なお、「硬化」とは、被覆剤の一滴を90℃のプレート上に滴下し、その表面が硬化して流動しなくなる状態をいう。
【0012】
本発明で使用する被覆剤は、特に限定されず、その具体例としては、塗料、フッ素樹脂系ラッカー、シリコーン樹脂系ラッカー、シラン系ハードコート剤等の各種ハードコート剤等を例示することができるが、塗料が好適に用いられる。
塗料としては、(a)不飽和ポリエステル樹脂、エポキシアクリレートオリゴマー、ポリエステルアクリレートオリゴマー又はウレタンアクリレートオリゴマー、(b)これらと共重合可能なエチレン性不飽和モノマーを含有してなるビヒクル成分、及び(c)ラジカル重合開始剤を含有する塗料が好ましい。
【0013】
不飽和ポリエステル樹脂、エポキシアクリレートオリゴマー、ポリエステルアクリレートオリゴマー及びウレタンアクリレートオリゴマーは、いずれも分子内に不飽和二重結合を有しており、ラジカル重合開始剤から発生する活性ラジカルにより、エチレン性不飽和モノマーからなるビヒクル成分との共重合(硬化反応)を開始する。
【0014】
本発明で使用可能な不飽和ポリエステル樹脂は、例えば、マレイン酸やフマール酸等の不飽和二塩基酸と、エチレングリコール、プロピレングリコール、トリメチロールプロパン等の多価アルコールとの縮合反応によって製造することができる。
【0015】
エポキシアクリレートオリゴマーは、エポキシ化合物とアクリル酸、メタクリル酸等の不飽和カルボン酸とをエポキシ基1当量当たり、カルボキシル基当量が0.5〜1.5当量となるような割合で、開環付加反応して製造したものである。
【0016】
ポリエステルアクリレートオリゴマーは、例えば、水酸基を末端に有するポリエステルポリオールと、前述の不飽和カルボン酸との反応によって製造することができる。
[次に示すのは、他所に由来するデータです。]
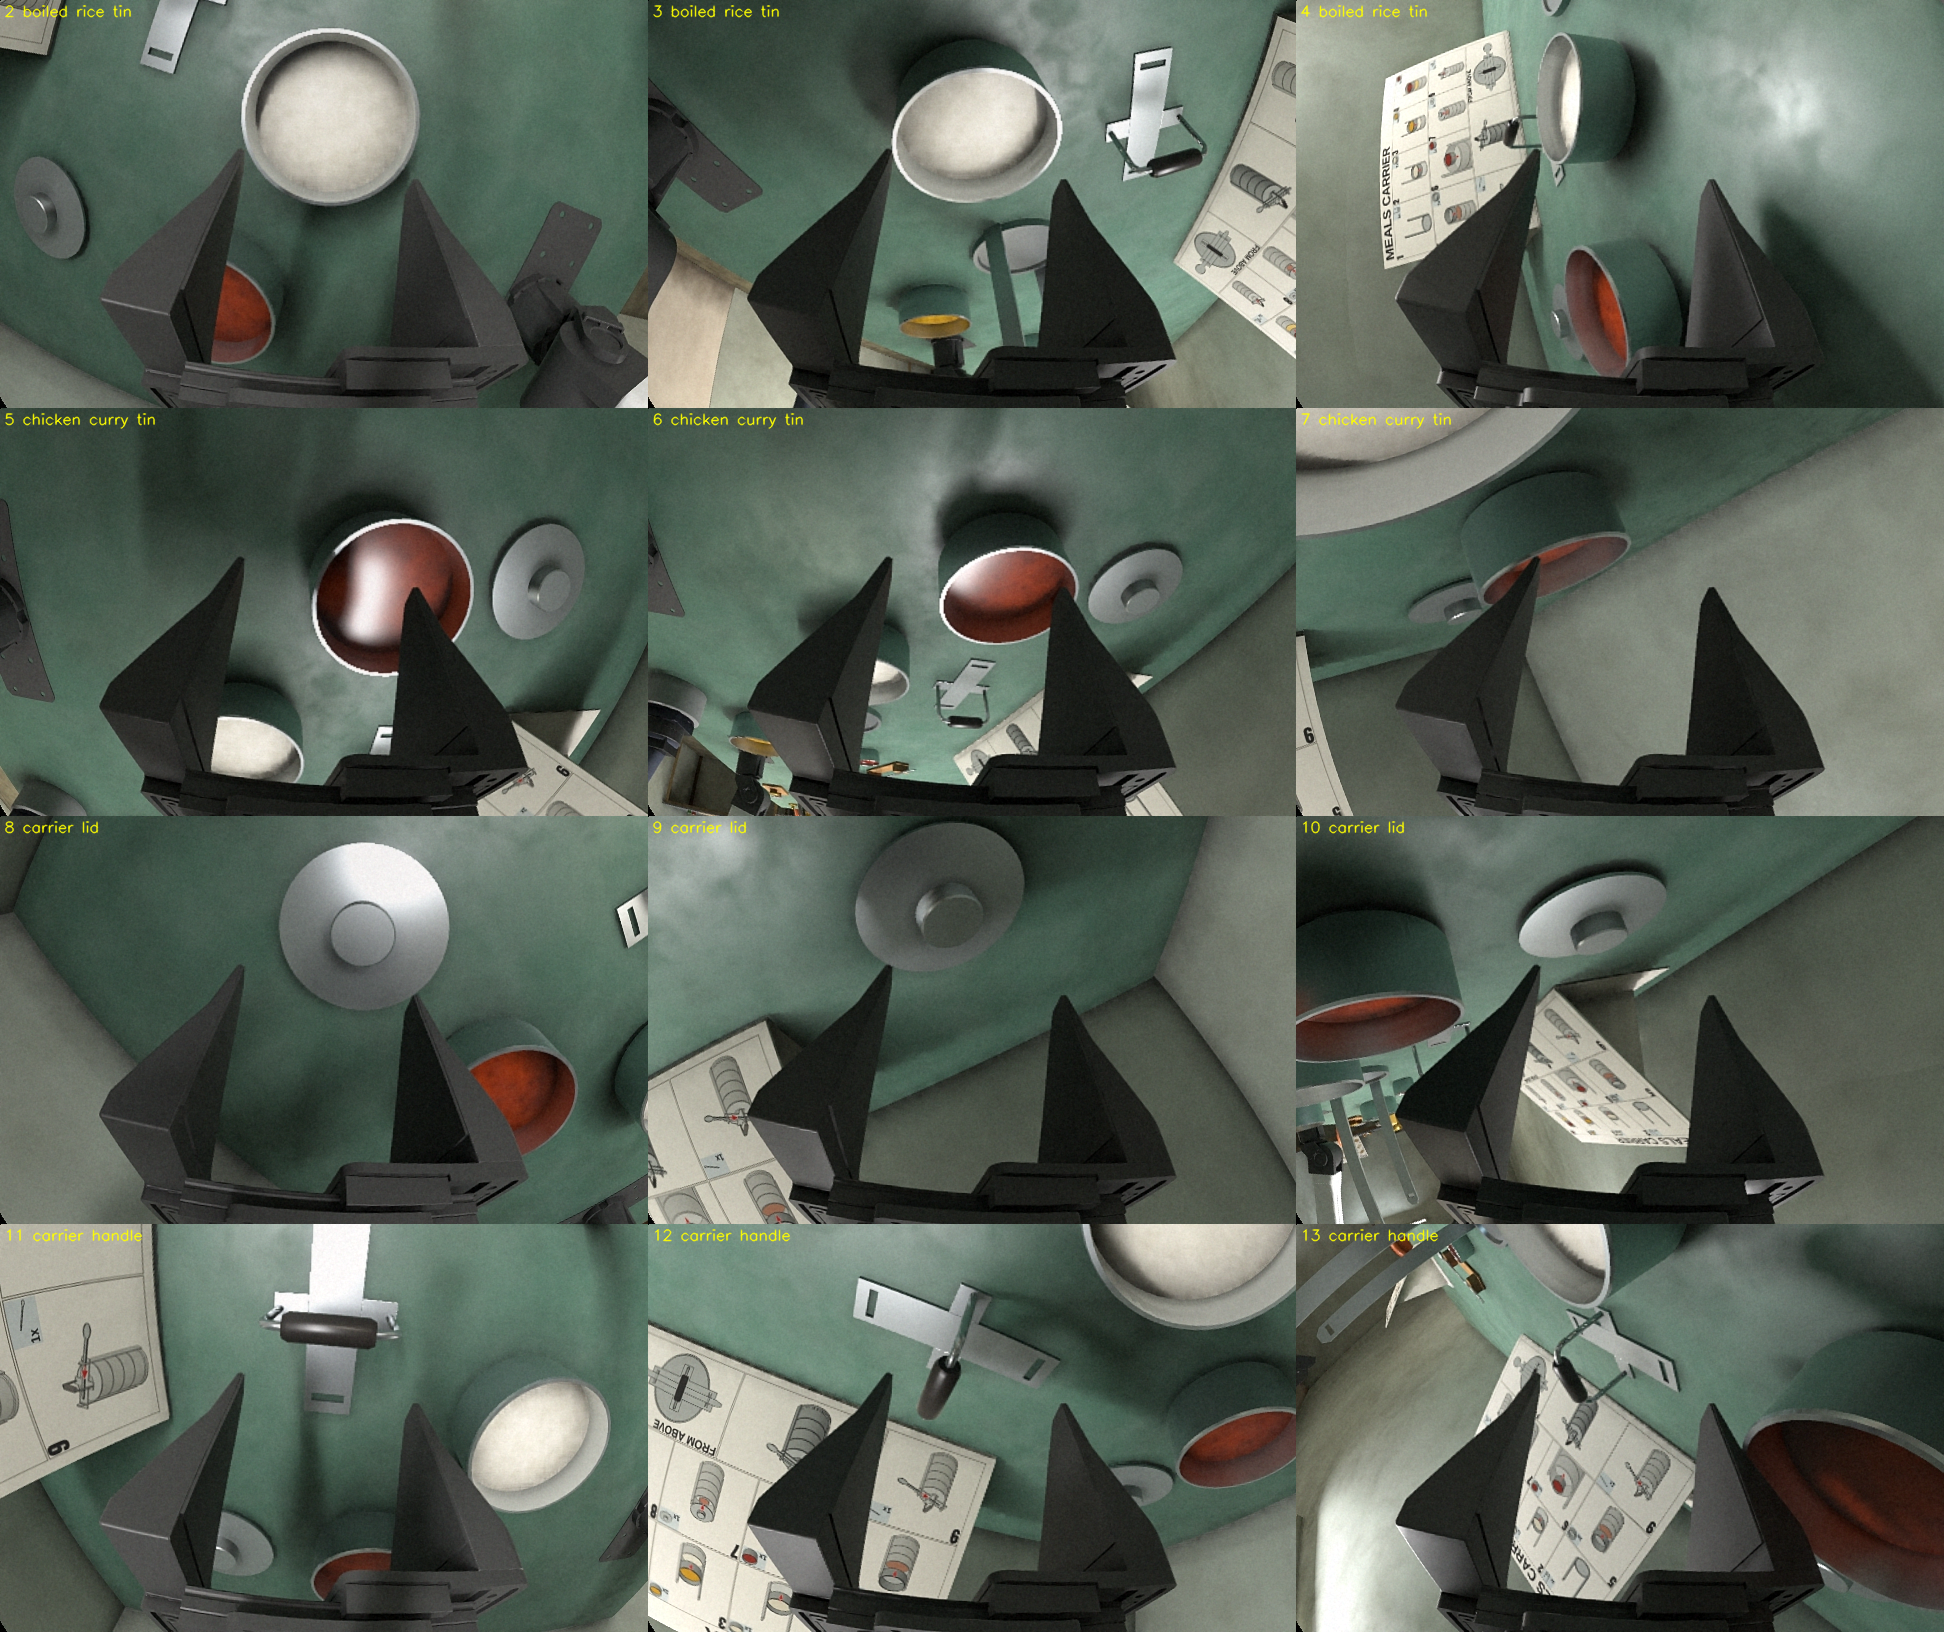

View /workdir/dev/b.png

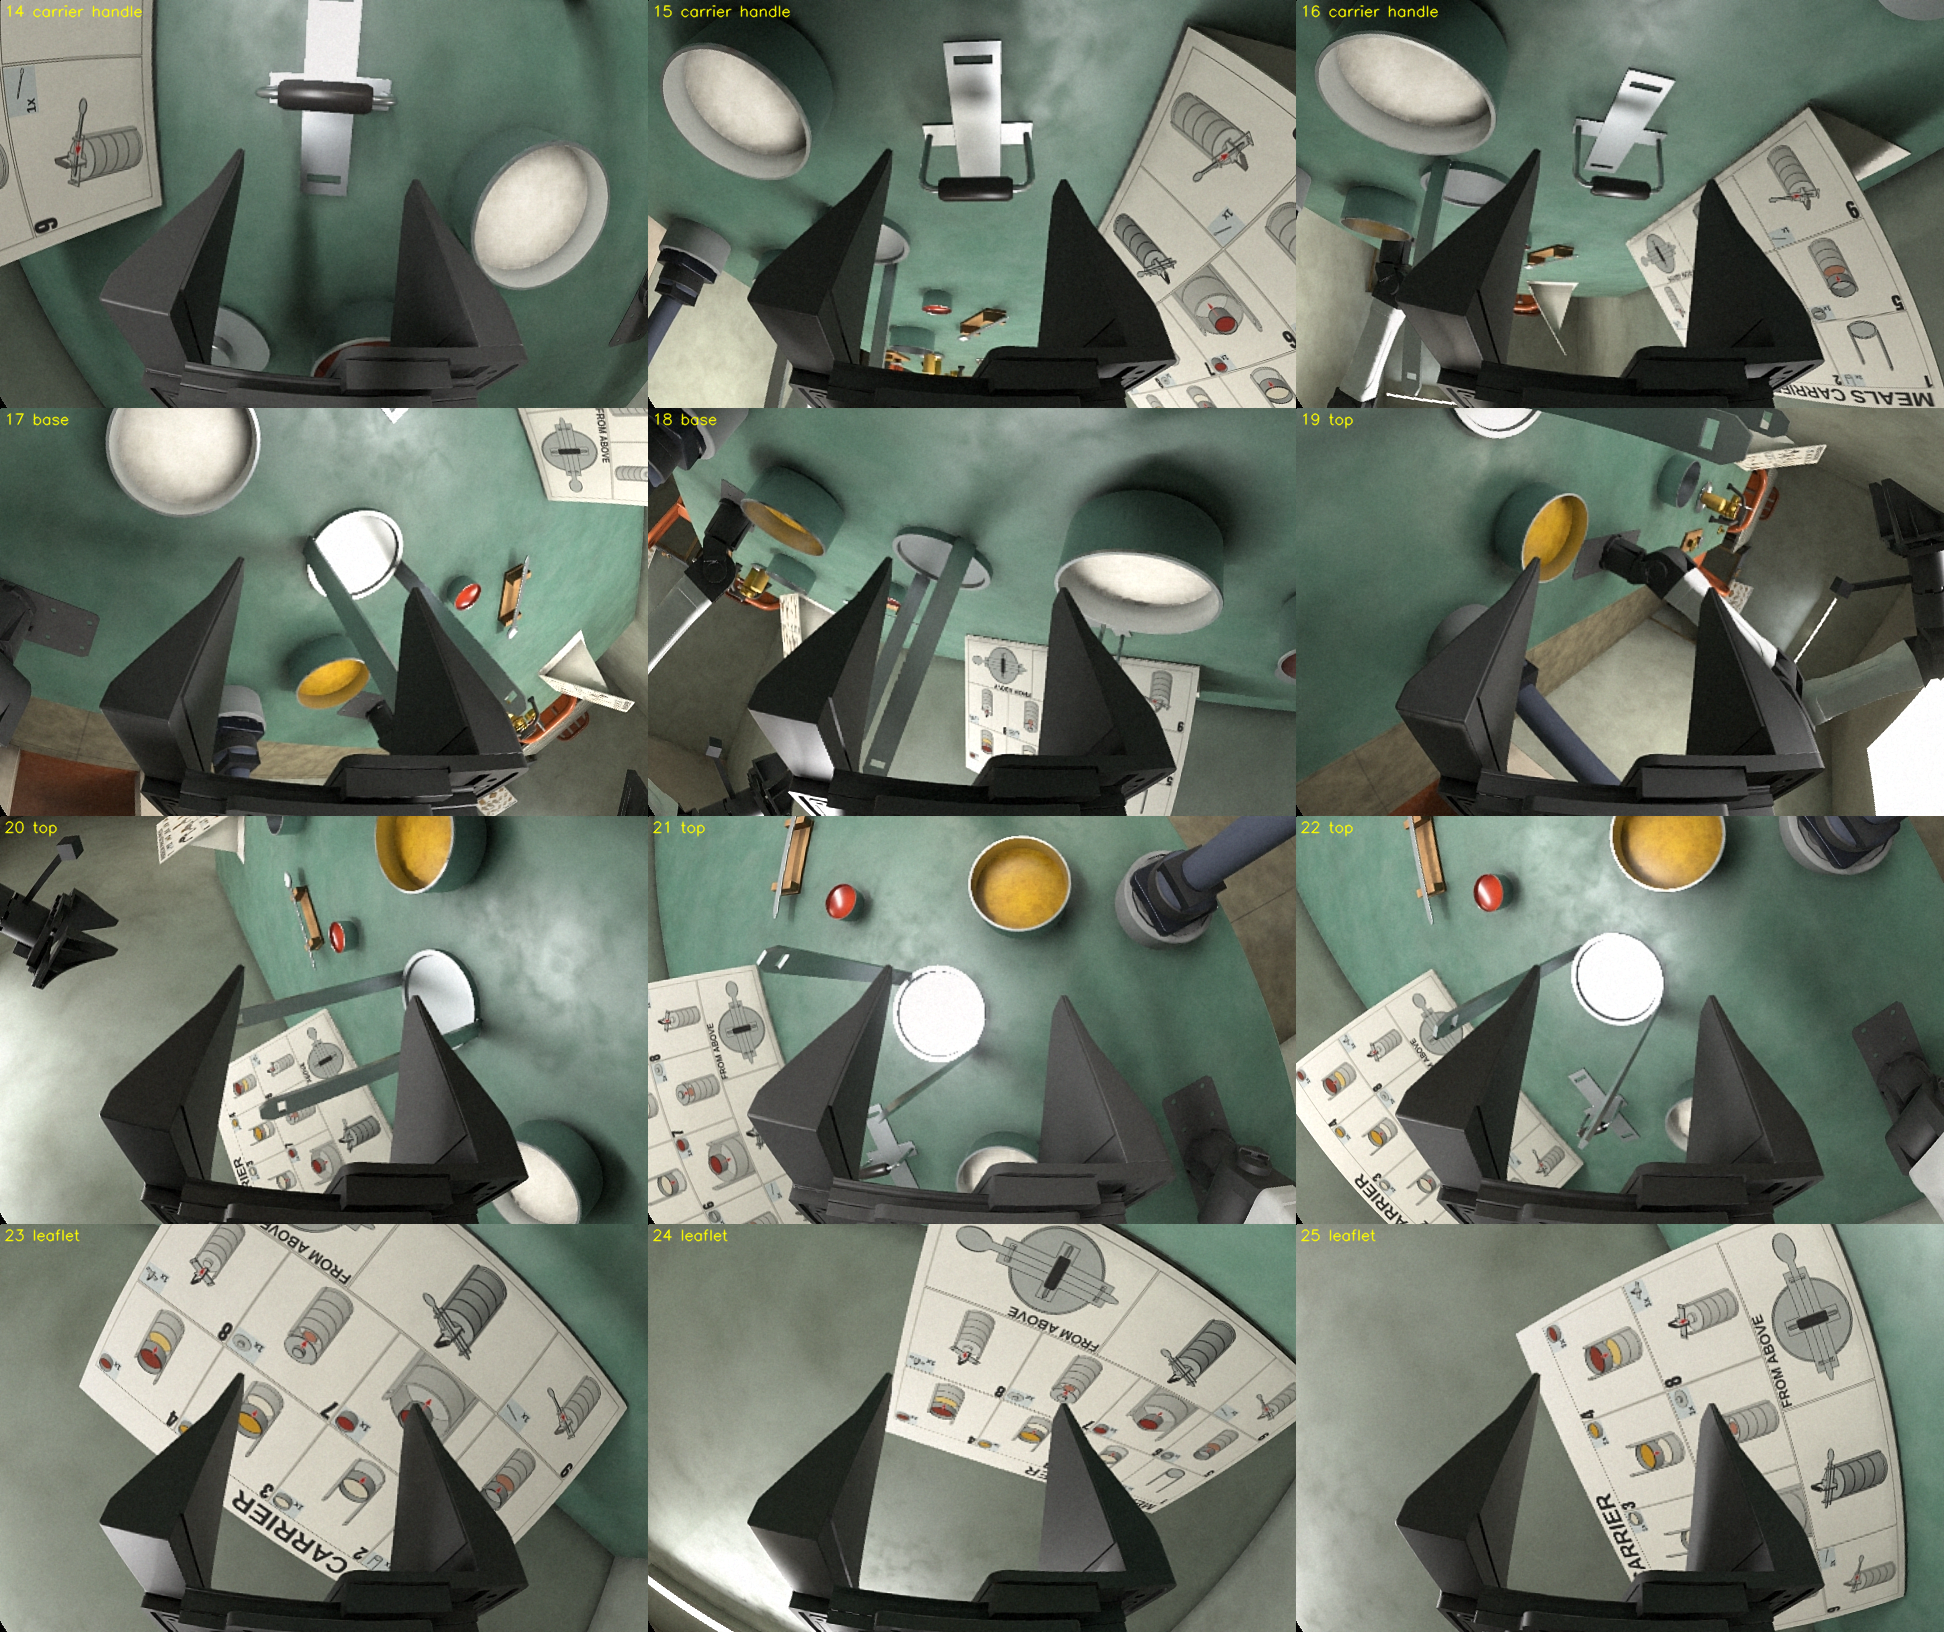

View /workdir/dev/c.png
ポリエーテルアクリレートオリゴマーは、例えば、ポリエチレングリコールや、ポリプロピレングリコール等のポリエーテルポリオールと、前述の不飽和カルボン酸との反応によって製造することができる。
【0017】
ウレタンアクリレートオリゴマーは、ジイソシアネート化合物、ジオール化合物及びヒドロキシル基含有(メタ)アクリレートを、一括混合して反応させることによって得ることができる。他の方法として、ジオール化合物とジイソシアネート化合物とを反応させて、1分子当たり1個以上のイソシアネート基を含むウレタンイソシアネート中間体を形成し、次いで、この中間体とヒドロキシル基含有(メタ)アクリレート基とを反応させる方法、ジイソシアネート化合物とヒドロキシル基含有(メタ)アクリレートとを反応させて、1分子当たり1個以上のイソシアネート基を含むウレタン(メタ)アクリレート中間体を形成し、次いで、この中間体とジオール化合物とを反応させる方法等が挙げられる。
【0018】
ジイソシアネート化合物としては、各種公知のものを用いることができる。具体的には、トリレンジイソシアネートや、イソホロンジイソシアネート、ポリメチレンポリフェニルジイソシアネート、1,2−ジイソシアナトエタン、ヘキサメチレンジイソシアネート、1,3−ビス(イソシアナトメチル)シクロヘキサン等の有機ジイソシアネートを挙げることができる。これらジイソシアネート化合物は、単独で用いてもよく混合物として用いてもよい。
【0019】
ジオール化合物としては、エチレングリコールや、プロピレングリコール、ジエチレングリコール、ポリエチレングリコール、ポリプロピレングリコール等のアルキレンジオールや、ジカルボン酸又はその無水物のジエステル反応生成物であるジエステルジオール等が代表的なものとして挙げられる。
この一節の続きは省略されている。